About two dozen chemicals are used as food additives or food preservatives to prevent spoilage. (If the mere mention of chemicals or food additives makes the hair on the back of your neck rise.) Here are the most common chemical preservatives:

  • Acidifiers: Most microbes don’t thrive in highly acidic settings, so a chemical that makes a food more acidic prevents spoilage. Wine and vinegar are acidifying chemicals, and so are citric acid, the natural preservative in citrus fruits, and lactic acid, the natural acid in yogurt.
  • Mold inhibitors: Sodium benzoate, sodium propionate, and calcium propionate slow (but do not entirely stop) the growth of mold on bread. Sodium benzoate also is used to prevent the growth of molds in cheese, margarine, and syrups.
  • Bacteria-busters: Salt is hydrophilic (hydro = water; phil = loving). When you cover fresh meat with salt, the salt draws water up and out of the meat — and up and out of the cells of bacteria living on the meat. Presto: The bacteria die; the meat dries.
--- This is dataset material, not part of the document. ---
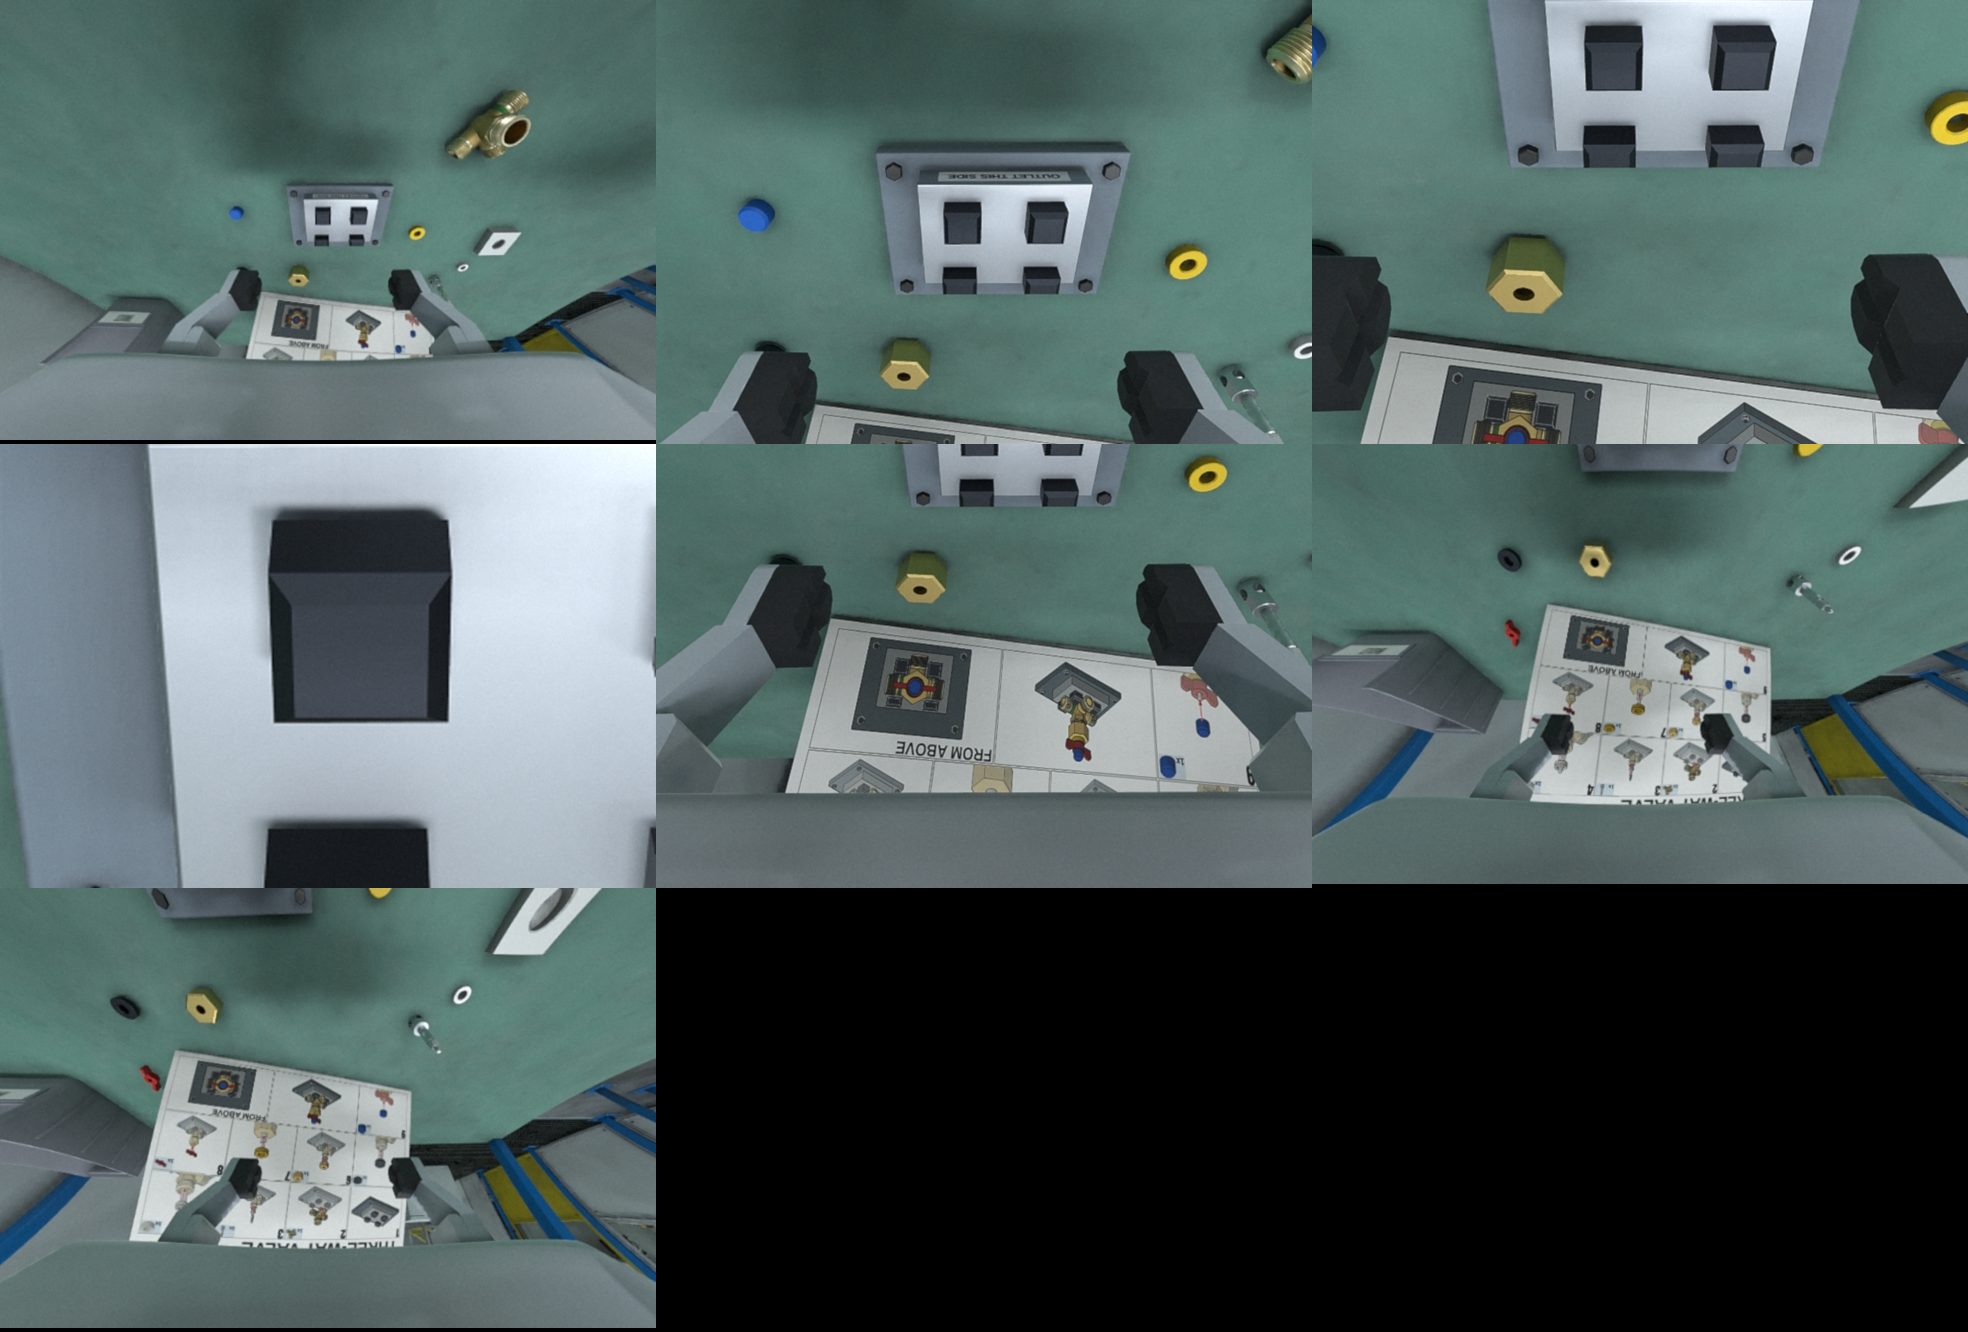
And you get to eat corned beef (which gets its name from the fact that large grains of salt were once called “corns”).


Irradiation is a technique that exposes food to electron beams or to gamma radiation, a high-energy light stronger than the X-rays your doctor uses to make a picture of your insides. Gamma rays are ionizing radiation, the kind that kills living cells. As a result, irradiation prolongs the shelf life of food by:

  • Killing microbes and insects on plants (wheat, wheat powder, spices, dry vegetable seasonings)
  • Preventing potatoes and onions from producing new sprouts at the eyes
  • Slowing the rate at which some fruits ripen
  • Killing disease-causing organisms such as Trichinella, Salmonella, E. coli, and Listeria (the organism responsible for a recent outbreak of food poisoning from packaged meats and cold cuts) on meat and poultry

In 1998, the U.S. Food and Drug Administration (FDA — which had already approved irradiation for plant foods, pork, and poultry) put its stamp of approval on irradiating fresh red meat products as a way to enhance, but not replace, the safe handling and storage of meat in the processing plant, supermarket, and your kitchen.

As of 2005, there are also standards for irradiating fresh and frozen shellfish. And, no, irradiating food does not make the food radioactive. But you already knew that, right?